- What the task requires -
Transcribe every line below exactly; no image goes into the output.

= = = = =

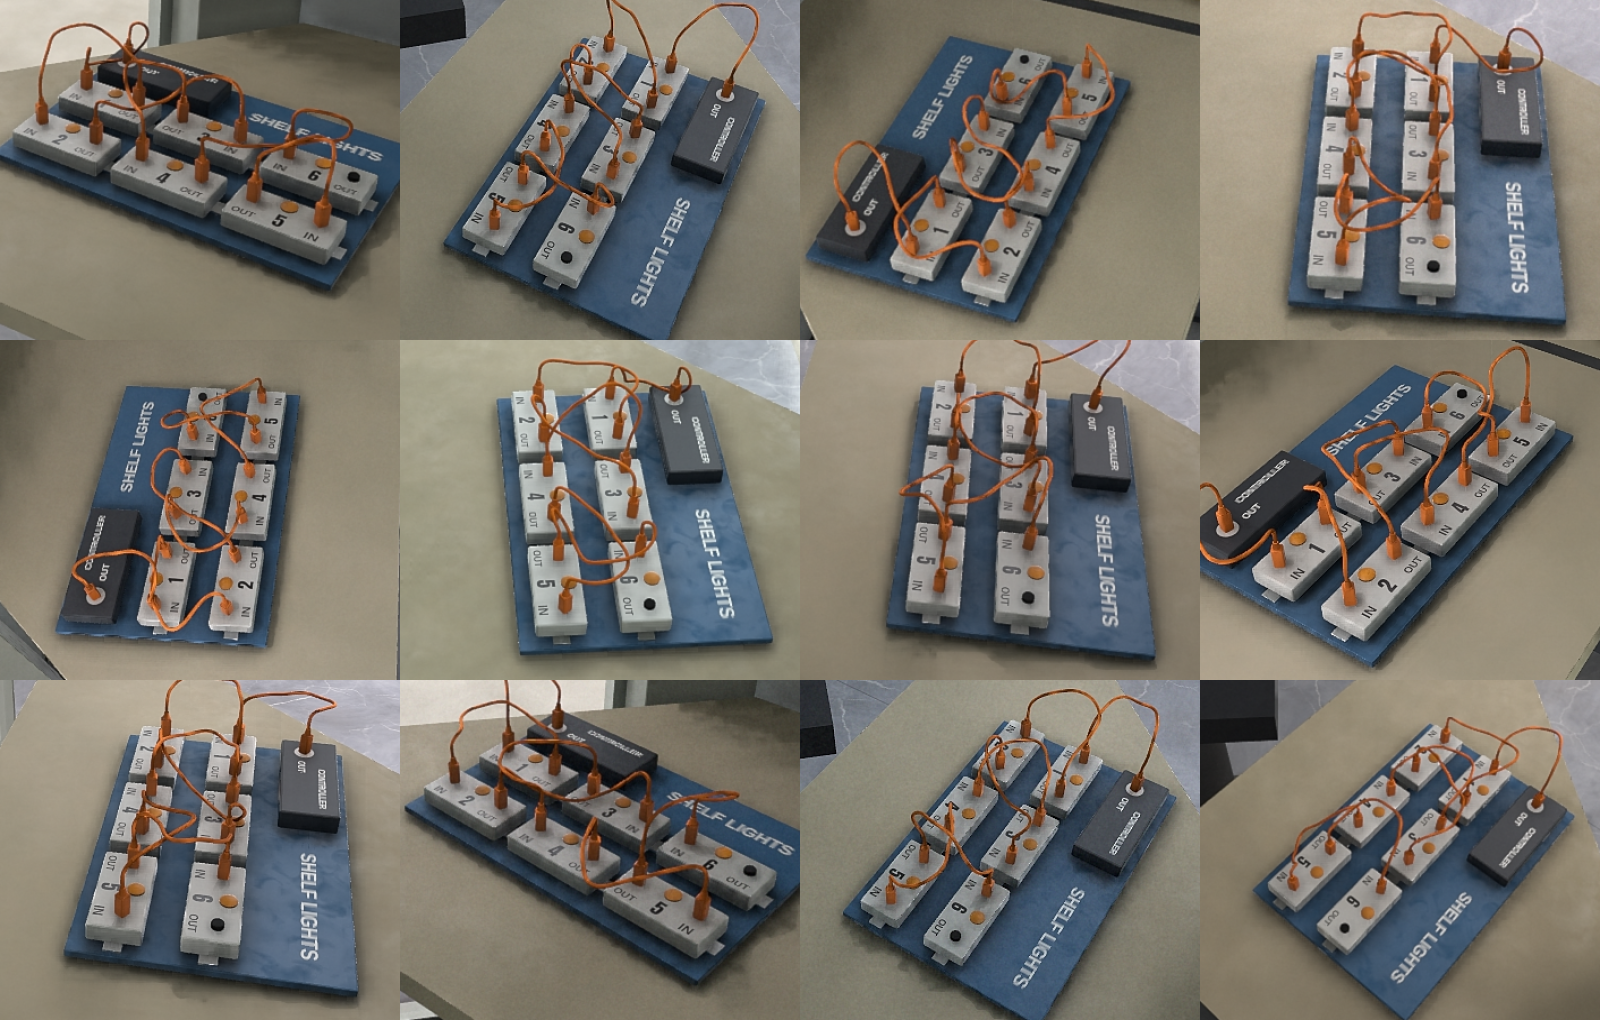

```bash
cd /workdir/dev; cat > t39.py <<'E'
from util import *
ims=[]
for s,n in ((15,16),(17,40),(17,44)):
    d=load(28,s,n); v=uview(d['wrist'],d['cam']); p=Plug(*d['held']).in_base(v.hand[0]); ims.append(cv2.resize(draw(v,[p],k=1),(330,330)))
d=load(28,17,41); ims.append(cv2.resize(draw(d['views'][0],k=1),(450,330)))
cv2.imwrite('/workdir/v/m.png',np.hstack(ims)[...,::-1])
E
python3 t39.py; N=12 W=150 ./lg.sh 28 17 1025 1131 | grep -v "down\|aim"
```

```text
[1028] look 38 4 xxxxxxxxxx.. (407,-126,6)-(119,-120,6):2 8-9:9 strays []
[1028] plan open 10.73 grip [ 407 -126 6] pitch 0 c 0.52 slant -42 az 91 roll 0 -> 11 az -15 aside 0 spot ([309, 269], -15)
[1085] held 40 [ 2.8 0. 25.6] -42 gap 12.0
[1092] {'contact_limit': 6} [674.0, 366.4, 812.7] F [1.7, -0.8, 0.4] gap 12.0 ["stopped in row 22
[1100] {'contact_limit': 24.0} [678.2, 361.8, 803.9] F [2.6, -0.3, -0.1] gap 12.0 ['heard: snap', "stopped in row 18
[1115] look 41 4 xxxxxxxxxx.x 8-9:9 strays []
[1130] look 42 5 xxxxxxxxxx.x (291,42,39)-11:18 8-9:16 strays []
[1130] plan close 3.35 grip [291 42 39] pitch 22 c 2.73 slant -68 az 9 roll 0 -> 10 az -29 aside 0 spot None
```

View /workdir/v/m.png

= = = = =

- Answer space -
```bash
cd /workdir/dev; cat > t39.py <<'E'
from util import *
ims=[]
for s,n in ((15,16),(17,40),(17,44)):
    d=load(28,s,n); v=uview(d['wrist'],d['cam']); p=Plug(*d['held']).in_base(v.hand[0]); ims.append(cv2.resize(draw(v,[p],k=1),(330,330)))
d=load(28,17,41); ims.append(cv2.resize(draw(d['views'][0],k=1),(450,330)))
cv2.imwrite('/workdir/v/m.png',np.hstack(ims)[...,::-1])
E
python3 t39.py; N=12 W=150 ./lg.sh 28 17 1025 1131 | grep -v "down\|aim"
```

```text
[1028] look 38 4 xxxxxxxxxx.. (407,-126,6)-(119,-120,6):2 8-9:9 strays []
[1028] plan open 10.73 grip [ 407 -126 6] pitch 0 c 0.52 slant -42 az 91 roll 0 -> 11 az -15 aside 0 spot ([309, 269], -15)
[1085] held 40 [ 2.8 0. 25.6] -42 gap 12.0
[1092] {'contact_limit': 6} [674.0, 366.4, 812.7] F [1.7, -0.8, 0.4] gap 12.0 ["stopped in row 22
[1100] {'contact_limit': 24.0} [678.2, 361.8, 803.9] F [2.6, -0.3, -0.1] gap 12.0 ['heard: snap', "stopped in row 18
[1115] look 41 4 xxxxxxxxxx.x 8-9:9 strays []
[1130] look 42 5 xxxxxxxxxx.x (291,42,39)-11:18 8-9:16 strays []
[1130] plan close 3.35 grip [291 42 39] pitch 22 c 2.73 slant -68 az 9 roll 0 -> 10 az -29 aside 0 spot None
```

View /workdir/v/m.png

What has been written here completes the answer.